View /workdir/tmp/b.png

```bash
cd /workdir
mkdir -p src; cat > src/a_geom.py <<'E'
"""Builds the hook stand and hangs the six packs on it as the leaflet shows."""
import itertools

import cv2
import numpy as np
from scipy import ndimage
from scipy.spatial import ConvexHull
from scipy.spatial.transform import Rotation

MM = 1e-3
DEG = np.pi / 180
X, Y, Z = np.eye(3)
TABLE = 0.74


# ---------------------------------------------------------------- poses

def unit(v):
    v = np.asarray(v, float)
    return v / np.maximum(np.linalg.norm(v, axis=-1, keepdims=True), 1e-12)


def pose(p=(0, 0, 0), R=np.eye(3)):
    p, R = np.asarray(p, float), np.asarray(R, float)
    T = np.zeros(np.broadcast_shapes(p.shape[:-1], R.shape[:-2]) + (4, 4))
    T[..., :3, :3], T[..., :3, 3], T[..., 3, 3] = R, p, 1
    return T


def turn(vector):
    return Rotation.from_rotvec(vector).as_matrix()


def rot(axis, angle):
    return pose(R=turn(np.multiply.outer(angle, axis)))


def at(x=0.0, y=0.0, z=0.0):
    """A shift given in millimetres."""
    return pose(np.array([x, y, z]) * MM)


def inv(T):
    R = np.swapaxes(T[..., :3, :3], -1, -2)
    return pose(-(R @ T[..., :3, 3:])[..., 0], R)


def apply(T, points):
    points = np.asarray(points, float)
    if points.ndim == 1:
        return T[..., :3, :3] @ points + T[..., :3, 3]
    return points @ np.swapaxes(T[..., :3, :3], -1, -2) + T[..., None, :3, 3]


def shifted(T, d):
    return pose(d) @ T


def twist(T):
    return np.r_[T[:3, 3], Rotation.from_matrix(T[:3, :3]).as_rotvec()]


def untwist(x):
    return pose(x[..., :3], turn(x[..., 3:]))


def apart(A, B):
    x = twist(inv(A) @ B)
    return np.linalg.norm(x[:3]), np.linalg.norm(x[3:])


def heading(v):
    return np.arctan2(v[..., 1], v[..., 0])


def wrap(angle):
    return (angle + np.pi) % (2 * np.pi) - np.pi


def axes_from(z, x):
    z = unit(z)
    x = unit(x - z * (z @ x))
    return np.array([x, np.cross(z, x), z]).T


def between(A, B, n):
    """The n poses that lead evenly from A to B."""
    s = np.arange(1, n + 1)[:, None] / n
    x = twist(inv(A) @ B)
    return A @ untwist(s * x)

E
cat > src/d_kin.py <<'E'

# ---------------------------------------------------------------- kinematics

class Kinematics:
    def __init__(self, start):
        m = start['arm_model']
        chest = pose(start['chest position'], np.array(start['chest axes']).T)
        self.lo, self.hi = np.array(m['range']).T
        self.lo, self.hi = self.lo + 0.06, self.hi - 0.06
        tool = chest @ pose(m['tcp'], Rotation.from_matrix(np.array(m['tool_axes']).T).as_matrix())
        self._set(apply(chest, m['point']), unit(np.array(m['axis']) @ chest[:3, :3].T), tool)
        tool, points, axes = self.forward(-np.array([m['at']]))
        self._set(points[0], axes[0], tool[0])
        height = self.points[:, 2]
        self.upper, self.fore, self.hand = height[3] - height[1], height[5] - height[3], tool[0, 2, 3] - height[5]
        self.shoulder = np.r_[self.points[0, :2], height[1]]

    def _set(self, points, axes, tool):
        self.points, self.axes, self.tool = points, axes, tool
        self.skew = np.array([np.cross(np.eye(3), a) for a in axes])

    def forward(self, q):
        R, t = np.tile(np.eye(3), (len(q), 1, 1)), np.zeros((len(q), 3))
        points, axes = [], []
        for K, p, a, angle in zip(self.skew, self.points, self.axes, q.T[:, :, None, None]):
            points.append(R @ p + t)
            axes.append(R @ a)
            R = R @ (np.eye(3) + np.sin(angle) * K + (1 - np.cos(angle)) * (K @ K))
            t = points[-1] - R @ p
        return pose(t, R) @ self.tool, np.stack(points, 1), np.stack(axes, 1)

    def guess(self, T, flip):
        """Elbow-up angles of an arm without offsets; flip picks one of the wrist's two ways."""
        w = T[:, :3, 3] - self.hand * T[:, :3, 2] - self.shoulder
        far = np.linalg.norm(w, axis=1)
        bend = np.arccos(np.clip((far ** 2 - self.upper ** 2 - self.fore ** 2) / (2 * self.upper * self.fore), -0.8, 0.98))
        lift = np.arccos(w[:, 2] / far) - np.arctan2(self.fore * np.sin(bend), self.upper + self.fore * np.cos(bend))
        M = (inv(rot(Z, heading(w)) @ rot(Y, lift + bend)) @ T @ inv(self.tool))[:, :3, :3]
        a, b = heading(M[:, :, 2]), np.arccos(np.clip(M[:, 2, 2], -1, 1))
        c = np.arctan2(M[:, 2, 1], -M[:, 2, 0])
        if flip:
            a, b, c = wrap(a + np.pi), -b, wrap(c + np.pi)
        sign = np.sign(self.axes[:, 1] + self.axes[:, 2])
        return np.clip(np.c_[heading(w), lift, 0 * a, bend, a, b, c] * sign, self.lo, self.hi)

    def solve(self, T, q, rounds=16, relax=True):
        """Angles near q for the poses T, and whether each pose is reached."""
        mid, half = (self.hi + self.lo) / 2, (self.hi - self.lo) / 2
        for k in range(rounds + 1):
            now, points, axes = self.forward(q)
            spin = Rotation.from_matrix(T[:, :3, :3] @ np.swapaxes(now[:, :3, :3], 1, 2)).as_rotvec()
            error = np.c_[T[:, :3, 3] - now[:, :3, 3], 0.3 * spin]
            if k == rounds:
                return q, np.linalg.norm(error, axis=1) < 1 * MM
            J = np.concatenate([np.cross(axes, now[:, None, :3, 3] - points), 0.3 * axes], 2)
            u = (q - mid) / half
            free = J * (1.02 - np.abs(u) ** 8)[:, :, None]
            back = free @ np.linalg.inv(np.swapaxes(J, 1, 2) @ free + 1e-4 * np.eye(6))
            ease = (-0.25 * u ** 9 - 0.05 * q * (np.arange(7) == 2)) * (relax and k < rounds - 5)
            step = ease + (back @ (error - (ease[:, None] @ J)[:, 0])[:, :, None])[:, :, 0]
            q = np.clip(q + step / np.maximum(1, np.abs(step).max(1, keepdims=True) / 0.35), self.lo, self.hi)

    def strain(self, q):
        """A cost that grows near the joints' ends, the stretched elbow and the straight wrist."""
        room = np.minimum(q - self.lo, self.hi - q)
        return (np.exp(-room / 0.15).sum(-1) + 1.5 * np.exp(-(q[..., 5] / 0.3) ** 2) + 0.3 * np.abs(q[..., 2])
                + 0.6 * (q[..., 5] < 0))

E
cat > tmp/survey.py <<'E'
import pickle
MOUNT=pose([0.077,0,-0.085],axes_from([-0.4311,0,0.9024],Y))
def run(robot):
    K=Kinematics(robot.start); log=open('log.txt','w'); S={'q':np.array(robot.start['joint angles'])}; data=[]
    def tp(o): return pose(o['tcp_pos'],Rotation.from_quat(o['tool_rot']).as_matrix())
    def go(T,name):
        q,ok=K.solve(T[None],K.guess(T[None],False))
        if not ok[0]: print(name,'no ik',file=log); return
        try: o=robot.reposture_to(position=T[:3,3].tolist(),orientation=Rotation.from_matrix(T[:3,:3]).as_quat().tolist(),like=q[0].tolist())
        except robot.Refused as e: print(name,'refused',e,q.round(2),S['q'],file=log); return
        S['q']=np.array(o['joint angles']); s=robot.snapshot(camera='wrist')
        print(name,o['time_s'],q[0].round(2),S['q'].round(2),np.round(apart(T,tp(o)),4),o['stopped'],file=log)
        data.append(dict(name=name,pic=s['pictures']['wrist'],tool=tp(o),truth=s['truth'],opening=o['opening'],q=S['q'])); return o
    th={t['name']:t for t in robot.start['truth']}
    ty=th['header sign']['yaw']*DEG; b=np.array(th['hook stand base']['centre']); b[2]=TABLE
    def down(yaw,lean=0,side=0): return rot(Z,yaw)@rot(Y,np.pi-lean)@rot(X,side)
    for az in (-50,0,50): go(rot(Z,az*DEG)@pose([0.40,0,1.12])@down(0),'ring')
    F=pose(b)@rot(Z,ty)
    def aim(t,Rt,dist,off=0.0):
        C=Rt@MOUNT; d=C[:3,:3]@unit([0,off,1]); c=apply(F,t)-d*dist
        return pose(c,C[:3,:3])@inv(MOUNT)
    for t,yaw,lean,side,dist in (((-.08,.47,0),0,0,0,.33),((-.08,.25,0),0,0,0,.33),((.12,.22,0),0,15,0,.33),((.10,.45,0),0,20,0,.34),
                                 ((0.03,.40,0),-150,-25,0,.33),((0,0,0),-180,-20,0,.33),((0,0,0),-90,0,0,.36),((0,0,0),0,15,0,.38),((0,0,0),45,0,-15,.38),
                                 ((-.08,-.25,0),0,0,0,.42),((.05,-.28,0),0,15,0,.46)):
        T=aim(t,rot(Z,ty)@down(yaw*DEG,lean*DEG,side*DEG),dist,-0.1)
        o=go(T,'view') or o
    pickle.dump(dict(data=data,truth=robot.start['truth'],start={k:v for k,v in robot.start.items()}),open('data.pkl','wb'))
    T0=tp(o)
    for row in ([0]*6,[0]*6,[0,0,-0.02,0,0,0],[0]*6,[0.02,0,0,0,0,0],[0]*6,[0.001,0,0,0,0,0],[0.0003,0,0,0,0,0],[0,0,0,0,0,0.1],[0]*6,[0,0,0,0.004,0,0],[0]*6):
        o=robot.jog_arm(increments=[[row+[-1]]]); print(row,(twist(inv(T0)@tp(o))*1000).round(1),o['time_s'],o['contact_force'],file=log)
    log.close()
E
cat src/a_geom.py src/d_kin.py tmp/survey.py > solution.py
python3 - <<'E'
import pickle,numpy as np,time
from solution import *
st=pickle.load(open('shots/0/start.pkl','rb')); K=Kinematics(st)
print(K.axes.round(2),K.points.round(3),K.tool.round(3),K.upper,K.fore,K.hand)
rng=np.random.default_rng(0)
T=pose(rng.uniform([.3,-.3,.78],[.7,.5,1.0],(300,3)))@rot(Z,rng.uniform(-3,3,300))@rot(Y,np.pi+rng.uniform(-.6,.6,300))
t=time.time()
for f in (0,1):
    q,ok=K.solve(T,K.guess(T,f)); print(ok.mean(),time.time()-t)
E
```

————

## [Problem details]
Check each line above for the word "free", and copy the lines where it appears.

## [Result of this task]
            free = J * (1.02 - np.abs(u) ** 8)[:, :, None]
            back = free @ np.linalg.inv(np.swapaxes(J, 1, 2) @ free + 1e-4 * np.eye(6))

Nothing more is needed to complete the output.